Ruck also had a recurring role in the hit NBC sitcom “Mad about You” (1995-1996, as Lance Brockwell), guest starred in such TV shows as “Picket Fences,” “Tales from the Crypt” (both 1993), “The Outer Limits” (1996) and “From the Earth to the Moon” (1998) and acted in the television movie “The Ransom of Red Chief” (1998), opposite Christopher Lloyd and Michael Jeter.
Despite his busy TV schedule, Ruck received the important of Hendry William French in “Young Guns II” (1990, also starring Emilio Estevez, Kiefer Sutherland, Lou Diamond Phillips and Christian Slater), costarred in the comedy “Just Like in the Movies” (1992), was cast as Stephens in the box office hit “Speed” (1994, directed by Jan de Bont and starred Keanu Reeves and Sandra Bullock), played the fledgling captain of the new Enterprise, John Harriman, in “Star Trek: Generation” (also 1994) and appeared in John Gray's “Born to Be Wild” (1995). He was reunited with Jan de Bont for the popular disaster film “Twister” (1996), in which he played the supporting role of storm chaser Robert 'Rabbit'' Nurick, and appeared in the independent films “Walking to the Waterline” (1998), “Everything Put Together” and “Endsville” (both 2000)
After “Spin City” ended, Ruck returned to series TV as a guest star in “Scrubs” (2003) and had the small role of Bill Shenk in the comedy film “Cheaper by the Dozen,” which starred Steve Martin and Bonnie Hunt. Also in 2003, he revisited the stage as the star of Noel Coward's stylish romantic comedy “Private Lives” at the Weston Playhouse Theatre Company.
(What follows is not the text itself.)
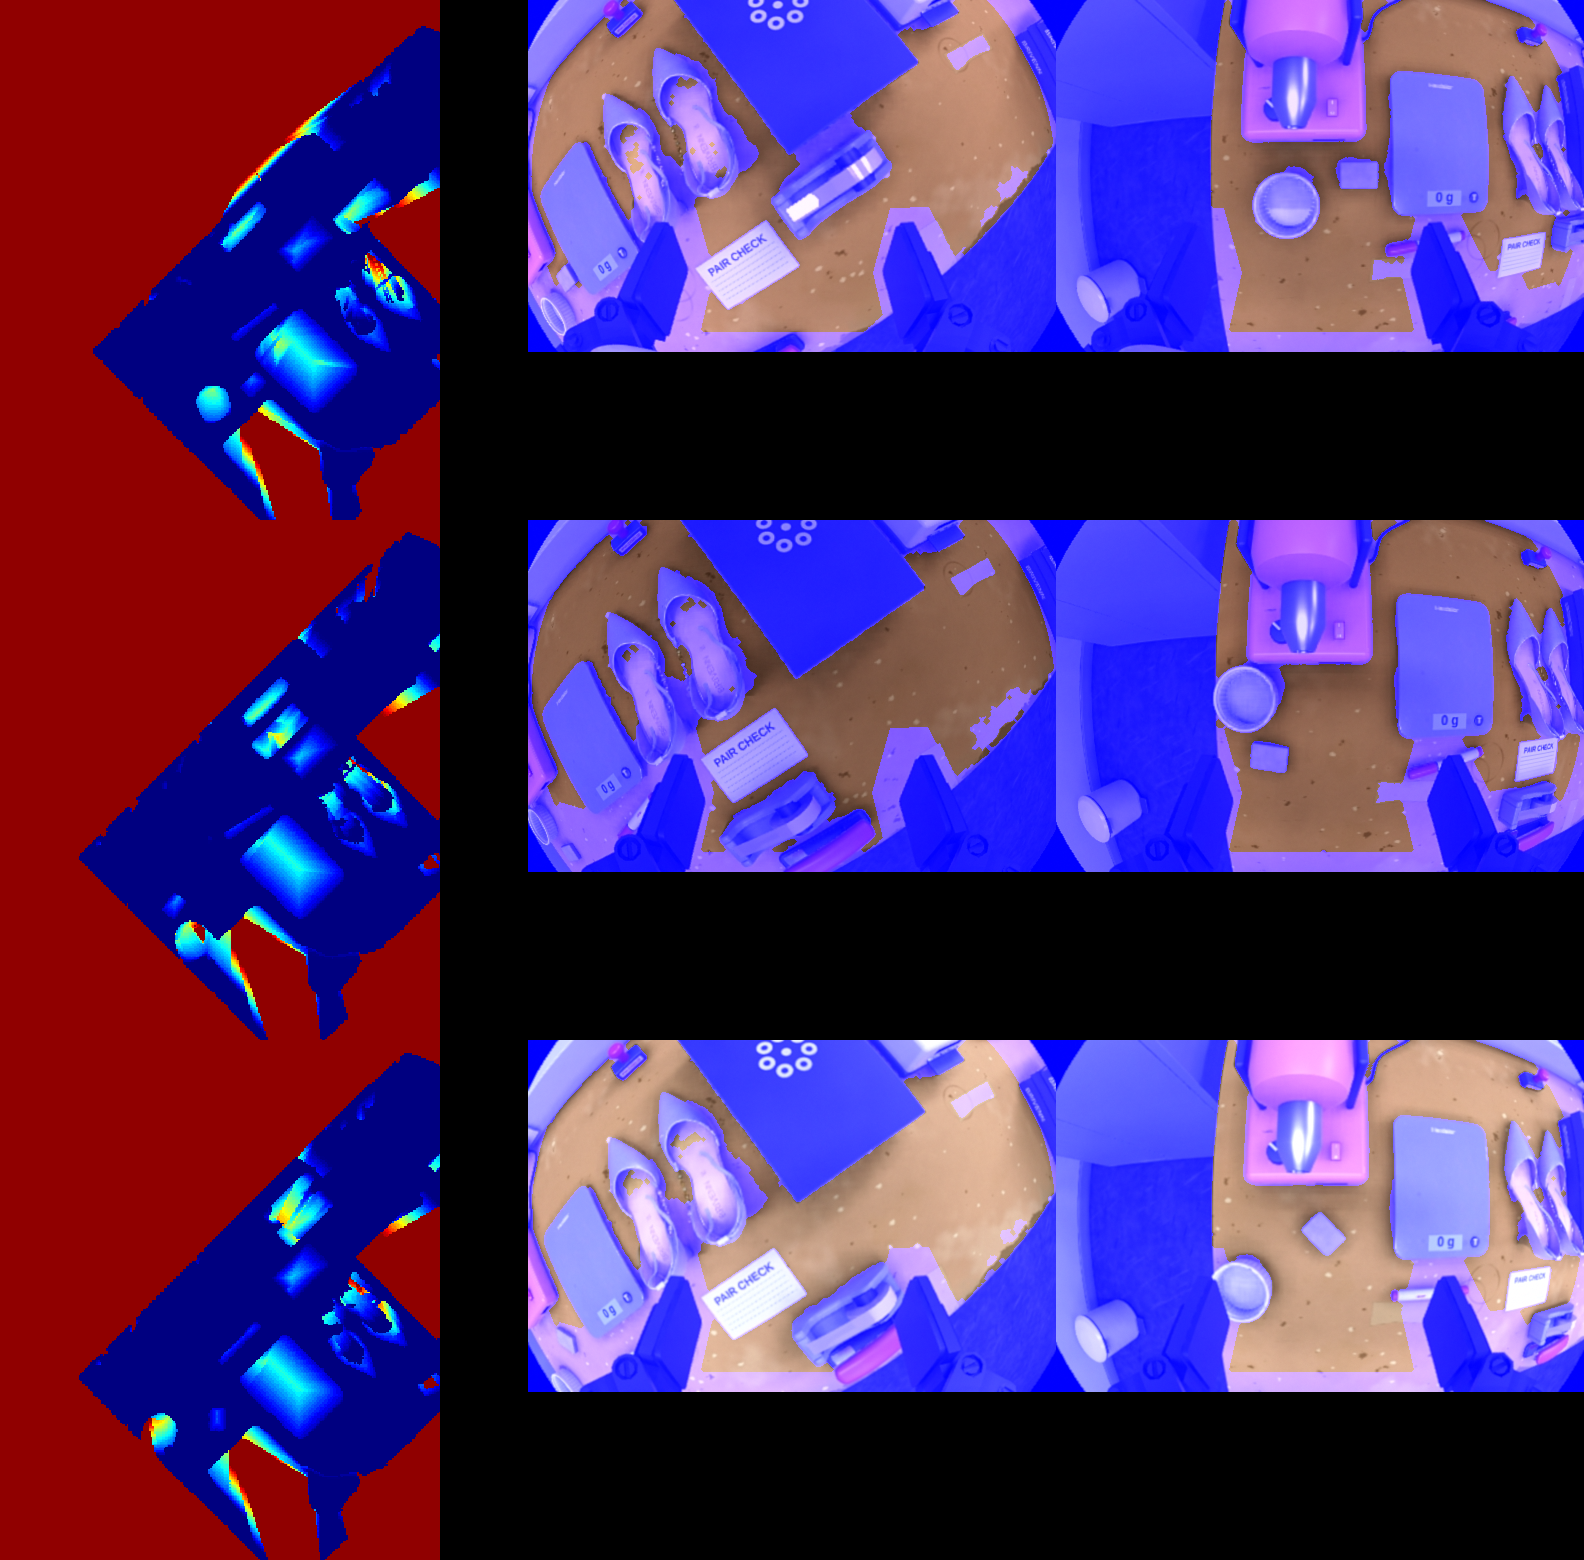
He also starred as Leo Bloom in the touring cast of the Broadway production of Mel Brooks' musical “The Producers” (2004-2005) and played Ronald in “Absurd Person Singular” (2005), a play by Alan Ayckbourn, at New York City’s Biltmore Theater.
Ruck resumed his screen career by appearing in the film “Exact Fire,” the TV film “Don's Ask” and an episode of “Stella” (all 2005). He then gave a guest appearance as Dr. Fletcher in “Stargate: Atlantis” (2006), appeared alongside Christine Evangelista, Michael Mosley, Patrick Duff and Kevin Corrigan in “Goodbye Baby” (2007), a drama film written and directed by Daniel Schechter, and had the important supporting role of Dr. Fry in Harvey Glazer's comedy “Kickin It Old Skool” (2007). He also appeared as a reporter in the eight episode miniseries adaptation of Jonathan Mahler's best selling book, “The Bronx Is Burning” (ESPN, 2007), starring Daniel Sunjata, Oliver Platt, and John Turturro, reprised his role of Captain John Harriman from “Star Trek: Generation” in the three part miniseries “Star Trek: Of Gods and Men,” played Steve Sinclair in an episode of “Ghost Whisperer” called “Bad Blood” and began his recurring role of Dean Bowman in the ABC family show “Greek” (all 2007).
2008 saw Ruck in the science fiction film “InAlienable,” Matthew Miele's “Eavesdrop” (as Casper), M. Night Shyamalan's horror film “The Happening” (with Mark Wahlberg, Zooey Deschanel and John Leguizamo), David Koepp's “Ghost Town” (played a ghost dad) and in episodes of such TV series as “Eureka,” “Psych” and “Boston Legal.” In 2009, he returned to series TV as a regular in the drama “Persons Unknown,” opposite Chadwick Boseman, Daisy Betts and Jason Wiles, and guest starred in the comedy series “Ruby & the Rockits” and the series “FlashForward.” He was also cast as Mr. Cooverman in the Chris Coumbus comedy film “I Love You, Beth Cooper,” starring Hayden Panettiere and Paul Rust.
Ruck will appear in the comedy film “Booted,” which is slated for a 2010 release. Shaun Paul Costello will be directing the project and Greg Bell will be starring as Will Kellinsky.